Die Änderungen im Bürgerrechtsgesetz haben den Gemeinderat dazu bewogen, die Gemeindeordnung anzupassen und zu entschlacken, um keine doppelten Artikel mehr zu führen. Die Geschäftsprüfungskommission (GPK) und die SVP wollten auf eine Entschlackung verzichten, was der Gemeinderat aber ablehnte. Drei Passagen sind in der Änderung relevant: Dem Gemeinderat wird bei Einbürgerungsverfahren die Kompetenz eingeräumt, über Zusicherung des Gemeindebürgerrechts für Ausländer zu entscheiden. Die GPK soll bei der Erteilung des Gemeindebürgerrechts Mitspracherecht erhalten. Der Titel «Gemeindeammann» soll neu in «Gemeindepräsident» und «Vizeammann» entsprechend in «Vizepräsident» geändert werden, da der Begriff vor allem in der Region Zürich für Verwirrung gesorgt hat. Die übrigen Anpassungen stellen keine Änderungen des bisherigen rechtlichen Status dar.
Der Antrag der GPK lautete, die alte Gemeindeverordnung beizubehalten, da sie ausführlicher sei, und sie lediglich um diese drei Änderungen zu ergänzen. Valentin Schmid gab zu bedenken, dass sich heute viele Leute im Internet informierten, was er selber mit überzeugendem Resultat ausgetestet habe.

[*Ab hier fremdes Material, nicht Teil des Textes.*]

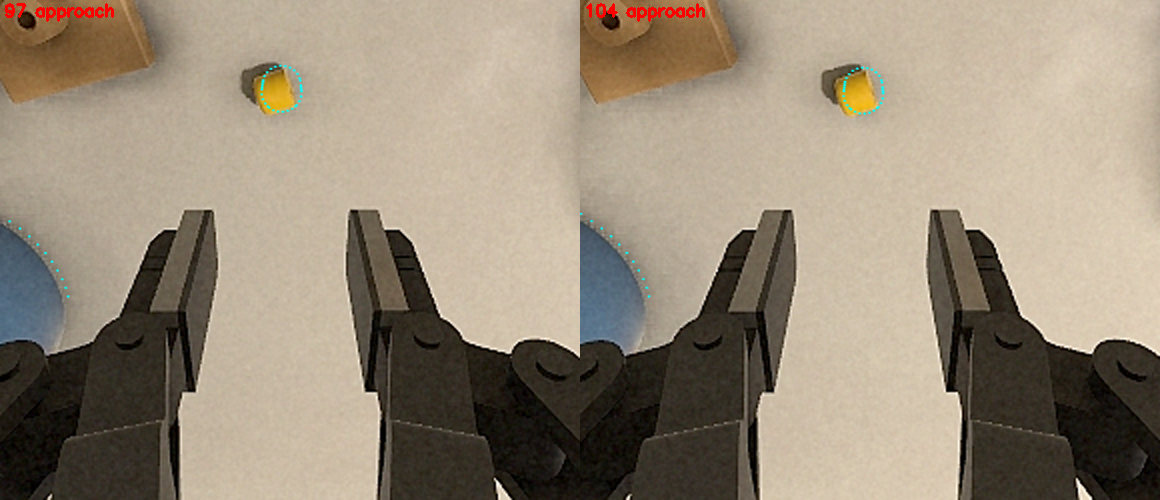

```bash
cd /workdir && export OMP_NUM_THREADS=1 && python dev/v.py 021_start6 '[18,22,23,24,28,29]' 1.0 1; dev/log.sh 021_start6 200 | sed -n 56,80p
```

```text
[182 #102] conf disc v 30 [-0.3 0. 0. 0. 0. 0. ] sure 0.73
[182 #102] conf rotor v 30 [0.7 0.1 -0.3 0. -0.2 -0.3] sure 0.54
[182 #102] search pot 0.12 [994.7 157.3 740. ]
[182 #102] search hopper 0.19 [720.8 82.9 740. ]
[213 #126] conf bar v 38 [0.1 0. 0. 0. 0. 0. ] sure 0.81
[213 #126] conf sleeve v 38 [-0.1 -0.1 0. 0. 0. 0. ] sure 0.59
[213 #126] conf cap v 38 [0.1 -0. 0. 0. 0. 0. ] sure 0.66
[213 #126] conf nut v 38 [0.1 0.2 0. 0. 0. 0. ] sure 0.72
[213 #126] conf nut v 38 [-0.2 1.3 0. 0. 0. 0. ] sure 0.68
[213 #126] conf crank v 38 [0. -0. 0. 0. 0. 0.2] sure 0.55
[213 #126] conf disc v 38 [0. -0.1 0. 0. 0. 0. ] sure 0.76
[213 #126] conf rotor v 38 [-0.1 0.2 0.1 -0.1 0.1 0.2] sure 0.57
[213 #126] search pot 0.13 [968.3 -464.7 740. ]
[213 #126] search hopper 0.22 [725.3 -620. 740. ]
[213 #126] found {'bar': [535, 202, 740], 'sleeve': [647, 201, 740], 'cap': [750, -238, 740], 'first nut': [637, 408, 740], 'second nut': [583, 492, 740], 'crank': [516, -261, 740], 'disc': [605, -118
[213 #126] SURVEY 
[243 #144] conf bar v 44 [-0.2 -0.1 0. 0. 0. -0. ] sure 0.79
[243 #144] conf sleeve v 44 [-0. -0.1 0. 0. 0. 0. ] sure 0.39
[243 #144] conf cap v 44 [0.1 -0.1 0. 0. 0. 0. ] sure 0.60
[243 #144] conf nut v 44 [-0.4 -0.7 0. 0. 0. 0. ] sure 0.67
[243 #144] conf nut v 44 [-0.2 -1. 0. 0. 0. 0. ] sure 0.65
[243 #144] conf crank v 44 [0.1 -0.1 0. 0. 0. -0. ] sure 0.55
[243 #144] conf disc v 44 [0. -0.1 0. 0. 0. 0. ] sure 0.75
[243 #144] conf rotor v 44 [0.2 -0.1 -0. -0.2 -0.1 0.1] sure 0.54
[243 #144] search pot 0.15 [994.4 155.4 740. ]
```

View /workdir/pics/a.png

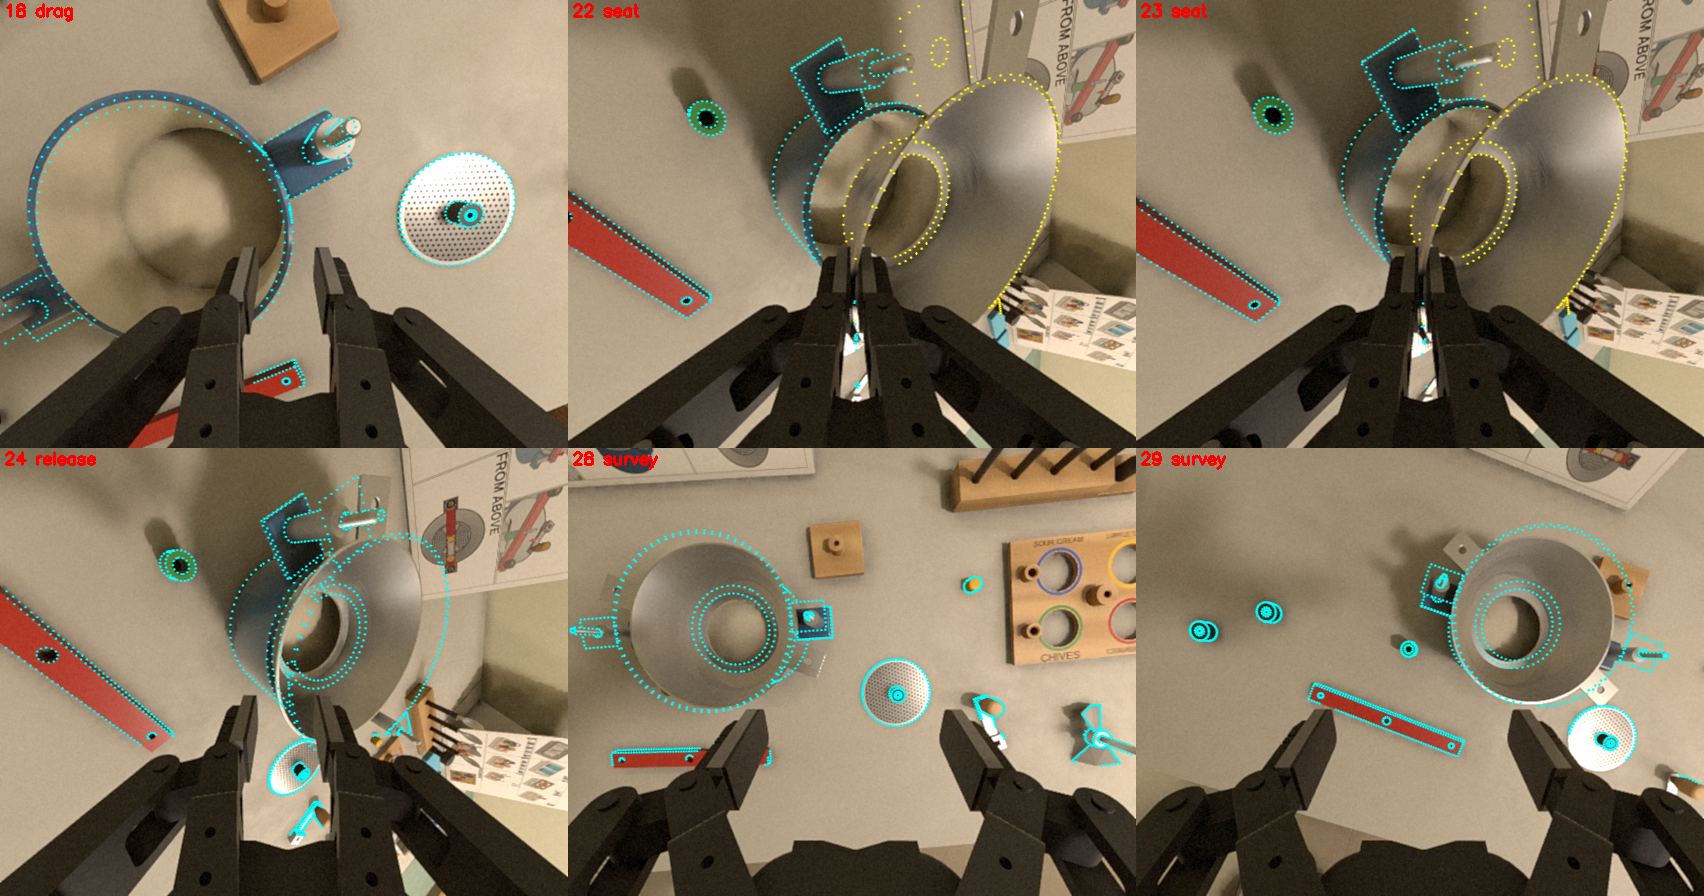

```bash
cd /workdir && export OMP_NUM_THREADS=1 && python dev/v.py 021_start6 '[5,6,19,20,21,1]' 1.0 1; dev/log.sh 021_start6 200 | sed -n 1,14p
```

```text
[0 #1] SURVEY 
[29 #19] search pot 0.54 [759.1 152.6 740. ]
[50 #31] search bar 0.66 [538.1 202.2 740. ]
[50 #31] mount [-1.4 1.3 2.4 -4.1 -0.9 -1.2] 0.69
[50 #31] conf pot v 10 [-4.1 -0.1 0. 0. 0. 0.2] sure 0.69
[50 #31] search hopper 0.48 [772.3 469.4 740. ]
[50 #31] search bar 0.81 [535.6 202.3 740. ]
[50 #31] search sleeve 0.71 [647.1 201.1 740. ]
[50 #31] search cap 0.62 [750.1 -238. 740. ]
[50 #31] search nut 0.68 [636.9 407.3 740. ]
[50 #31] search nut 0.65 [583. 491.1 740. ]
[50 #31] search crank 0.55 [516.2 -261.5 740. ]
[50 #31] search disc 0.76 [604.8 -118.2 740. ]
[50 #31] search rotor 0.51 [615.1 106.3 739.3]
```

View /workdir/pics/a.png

Bei der Abstimmung stimmte denn auch die Mehrheit für den gemeinderätlichen Antrag. Der somit unveränderte Antrag zur Anpassung der Gemeindeordnung wurde anschliessend mit 78 Ja- zu 14 Nein-Stimmen angenommen. Da in diesem Fall ein obligatorisches Referendum besteht, muss der Entscheid der Gemeindeversammlung an der obligatorischen Urnenabstimmung vom Volk bestätigt werden.
Als weitere emotionale Themen standen an diesem Abend das Projet urbain und Tempo-30-Zonen auf der Traktandenliste. Nachdem an der letzten Gemeindeversammlung eine detaillierte Aufstellung der Kosten des Projet urbain «Langäcker bewegt!» gewünscht wurde, liegt diese nun vor und zeigt, dass die ursprüngliche Aufwandschätzung überschritten wurde. Valentin Schmid hatte am Polit-Apéro versichert, dass der Kredit – der schon zu 2/3 ausgegeben ist – ausreichen wird, um den Rest der Phase II, die noch bis Ende 2015 dauert, zufinanzieren. Die SVP zweifelte daran, doch Schmid bekräftig-te nochmals: «Der Gemeinderat kann Ihnen garantieren, dass der Kredit eingehalten wird.» Für die Bevölkerung sei nur die Café Bar deutlich sichtbar – es seien aber viele Konzepte in Arbeit, von denen die Bevölkerung noch nicht viel sehe, da sie zurzeit erst in Planungsgrundlagen bestünden. Mit grossem Mehr wurde der Kreditantrag über 320000 Franken für sie Phase II schliesslich angenommen.
Auch der Kreditantrag über 78000 Franken für «Tempo 30 in Wohngebieten» wurde mit angenommen, nachdem sämtliche Anträge zur Kürzung des Betrages und zum Verzicht auf den Ausbau des Knotens Rotzenbühl von der Versammlung abgelehnt wurden. «Wir werden also in nächster Zeit die Ausschreibung zum Tempo 30 machen», sagte Schmid. Es bestehe dann weiterhin die Möglichkeit für Einsprachen.